L’équipe de l’UA sur le terrain devrait surveiller la sécurité des politiciens de l’opposition et évaluer les préparatifs en vue des élections, ce qui pourrait obliger les chefs d’État de l’UA à adapter leur mandat.

Le Conseil de paix et de sécurité de l'UA et la délégation de haut niveau peuvent utiliser ses rapports pour informer les efforts diplomatiques et aider à décider si l'UA devrait déployer des observateurs électoraux avant les scrutins de 2020.

Des élections complètement libres et équitables en 2020 sont probablement impossibles.

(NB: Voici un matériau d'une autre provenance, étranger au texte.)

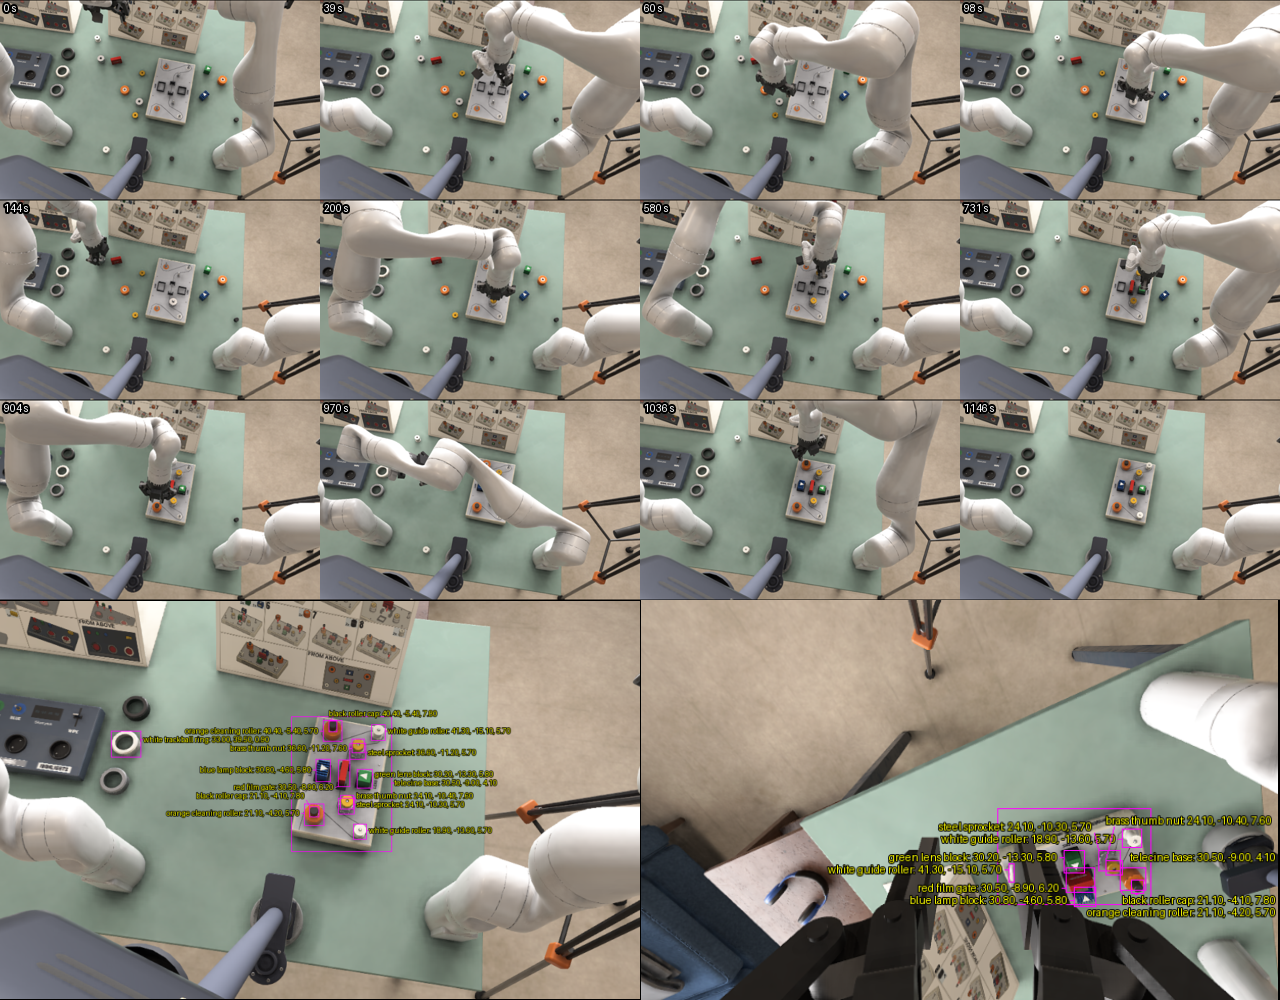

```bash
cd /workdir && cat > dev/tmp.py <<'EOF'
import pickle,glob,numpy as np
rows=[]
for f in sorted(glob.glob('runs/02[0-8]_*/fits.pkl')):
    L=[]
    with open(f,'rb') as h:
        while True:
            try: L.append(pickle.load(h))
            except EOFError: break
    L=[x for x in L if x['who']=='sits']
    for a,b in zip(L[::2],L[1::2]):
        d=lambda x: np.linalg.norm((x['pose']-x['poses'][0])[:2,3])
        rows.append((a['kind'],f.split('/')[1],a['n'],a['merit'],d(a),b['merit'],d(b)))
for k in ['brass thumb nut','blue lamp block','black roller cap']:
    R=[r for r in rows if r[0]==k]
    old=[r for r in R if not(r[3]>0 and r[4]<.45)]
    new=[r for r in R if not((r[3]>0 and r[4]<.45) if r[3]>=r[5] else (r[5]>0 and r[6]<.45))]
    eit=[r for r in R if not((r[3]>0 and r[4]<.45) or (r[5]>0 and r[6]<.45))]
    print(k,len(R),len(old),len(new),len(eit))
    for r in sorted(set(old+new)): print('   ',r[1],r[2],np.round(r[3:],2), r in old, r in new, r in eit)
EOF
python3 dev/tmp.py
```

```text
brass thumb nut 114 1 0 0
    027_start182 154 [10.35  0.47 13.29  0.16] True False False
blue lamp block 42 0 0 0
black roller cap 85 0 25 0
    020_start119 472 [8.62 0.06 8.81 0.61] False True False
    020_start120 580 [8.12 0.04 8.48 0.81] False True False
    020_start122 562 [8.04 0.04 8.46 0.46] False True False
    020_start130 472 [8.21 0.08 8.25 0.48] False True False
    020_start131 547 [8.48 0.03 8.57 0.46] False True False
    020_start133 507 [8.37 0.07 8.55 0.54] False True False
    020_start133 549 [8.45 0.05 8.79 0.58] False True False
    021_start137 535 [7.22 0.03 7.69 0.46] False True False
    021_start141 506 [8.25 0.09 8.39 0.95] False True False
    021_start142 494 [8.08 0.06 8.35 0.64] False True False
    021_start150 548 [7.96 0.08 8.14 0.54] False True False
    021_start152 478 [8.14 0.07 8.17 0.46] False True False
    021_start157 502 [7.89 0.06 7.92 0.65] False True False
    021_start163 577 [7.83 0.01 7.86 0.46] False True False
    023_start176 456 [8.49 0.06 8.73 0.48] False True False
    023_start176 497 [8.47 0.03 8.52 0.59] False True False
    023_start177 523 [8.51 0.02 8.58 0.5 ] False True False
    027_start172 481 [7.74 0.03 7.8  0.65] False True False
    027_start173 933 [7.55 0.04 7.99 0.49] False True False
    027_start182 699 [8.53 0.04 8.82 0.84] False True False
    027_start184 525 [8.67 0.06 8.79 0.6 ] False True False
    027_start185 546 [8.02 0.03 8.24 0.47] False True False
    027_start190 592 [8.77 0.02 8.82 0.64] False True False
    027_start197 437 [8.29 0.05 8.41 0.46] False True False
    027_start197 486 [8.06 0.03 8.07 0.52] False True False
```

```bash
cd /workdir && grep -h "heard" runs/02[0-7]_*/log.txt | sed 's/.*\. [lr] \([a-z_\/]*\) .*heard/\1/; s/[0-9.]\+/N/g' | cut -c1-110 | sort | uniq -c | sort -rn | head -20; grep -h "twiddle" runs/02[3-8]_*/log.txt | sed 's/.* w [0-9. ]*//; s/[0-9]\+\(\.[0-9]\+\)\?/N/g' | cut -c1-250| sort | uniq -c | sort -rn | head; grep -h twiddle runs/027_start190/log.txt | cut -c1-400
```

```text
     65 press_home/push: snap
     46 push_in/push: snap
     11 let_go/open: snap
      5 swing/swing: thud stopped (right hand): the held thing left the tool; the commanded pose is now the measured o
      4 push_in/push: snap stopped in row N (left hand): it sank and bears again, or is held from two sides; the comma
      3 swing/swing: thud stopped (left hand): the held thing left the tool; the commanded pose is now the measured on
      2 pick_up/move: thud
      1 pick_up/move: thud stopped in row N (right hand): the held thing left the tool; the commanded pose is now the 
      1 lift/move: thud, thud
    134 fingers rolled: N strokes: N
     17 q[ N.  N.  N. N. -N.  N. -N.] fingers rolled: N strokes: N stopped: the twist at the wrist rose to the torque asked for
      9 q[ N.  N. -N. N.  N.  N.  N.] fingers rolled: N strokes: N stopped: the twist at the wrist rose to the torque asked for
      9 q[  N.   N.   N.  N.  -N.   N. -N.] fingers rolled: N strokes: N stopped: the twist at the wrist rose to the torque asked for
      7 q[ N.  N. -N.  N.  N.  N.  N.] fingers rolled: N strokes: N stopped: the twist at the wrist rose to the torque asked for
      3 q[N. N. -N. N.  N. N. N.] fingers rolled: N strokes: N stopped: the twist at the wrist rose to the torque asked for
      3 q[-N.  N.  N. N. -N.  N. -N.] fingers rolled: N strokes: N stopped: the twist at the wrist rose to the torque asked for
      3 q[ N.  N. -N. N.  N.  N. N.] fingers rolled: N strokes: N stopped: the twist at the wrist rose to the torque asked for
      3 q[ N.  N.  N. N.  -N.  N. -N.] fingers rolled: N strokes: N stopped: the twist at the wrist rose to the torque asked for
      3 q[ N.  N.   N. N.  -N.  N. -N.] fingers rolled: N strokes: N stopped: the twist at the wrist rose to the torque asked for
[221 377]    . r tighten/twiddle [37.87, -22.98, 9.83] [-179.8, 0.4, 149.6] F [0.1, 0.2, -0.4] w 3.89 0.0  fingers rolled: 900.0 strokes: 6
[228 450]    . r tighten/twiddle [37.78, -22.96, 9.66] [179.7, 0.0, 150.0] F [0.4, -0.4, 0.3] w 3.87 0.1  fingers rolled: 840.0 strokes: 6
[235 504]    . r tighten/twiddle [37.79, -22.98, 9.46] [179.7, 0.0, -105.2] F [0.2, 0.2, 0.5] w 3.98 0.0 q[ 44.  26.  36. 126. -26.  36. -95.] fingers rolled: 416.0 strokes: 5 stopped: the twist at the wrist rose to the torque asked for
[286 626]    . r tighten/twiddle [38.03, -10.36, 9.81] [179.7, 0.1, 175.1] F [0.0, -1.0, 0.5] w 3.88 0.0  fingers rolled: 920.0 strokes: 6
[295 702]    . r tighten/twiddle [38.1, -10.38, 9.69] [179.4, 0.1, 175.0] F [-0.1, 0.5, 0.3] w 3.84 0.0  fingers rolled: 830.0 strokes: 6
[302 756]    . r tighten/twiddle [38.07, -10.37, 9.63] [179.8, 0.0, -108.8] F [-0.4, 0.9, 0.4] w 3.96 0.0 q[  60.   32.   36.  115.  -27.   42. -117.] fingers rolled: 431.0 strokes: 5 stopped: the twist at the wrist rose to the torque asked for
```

Mais avec un engagement régional, uni, plus élevé et plus cohérent et concerté dans la région pour l'année à venir, il y a au moins une chance de convaincre le gouvernement de permettre à l'opposition de faire campagne sans harcèlement et de mieux contrôler le vote. Cela contribuerait probablement à éviter que ne se reproduise le tumulte de 2015.

Cela préserverait également un degré de pluralisme politique, même minime, qui pourrait contribuer à empêcher un pire glissement dans le conflit. Plus important encore, l'UA et les autres acteurs ne peuvent rester indifférents: ils doivent faire tout ce qui est en leur pouvoir pour maintenir la crise burundaise au premier rang des priorités internationales.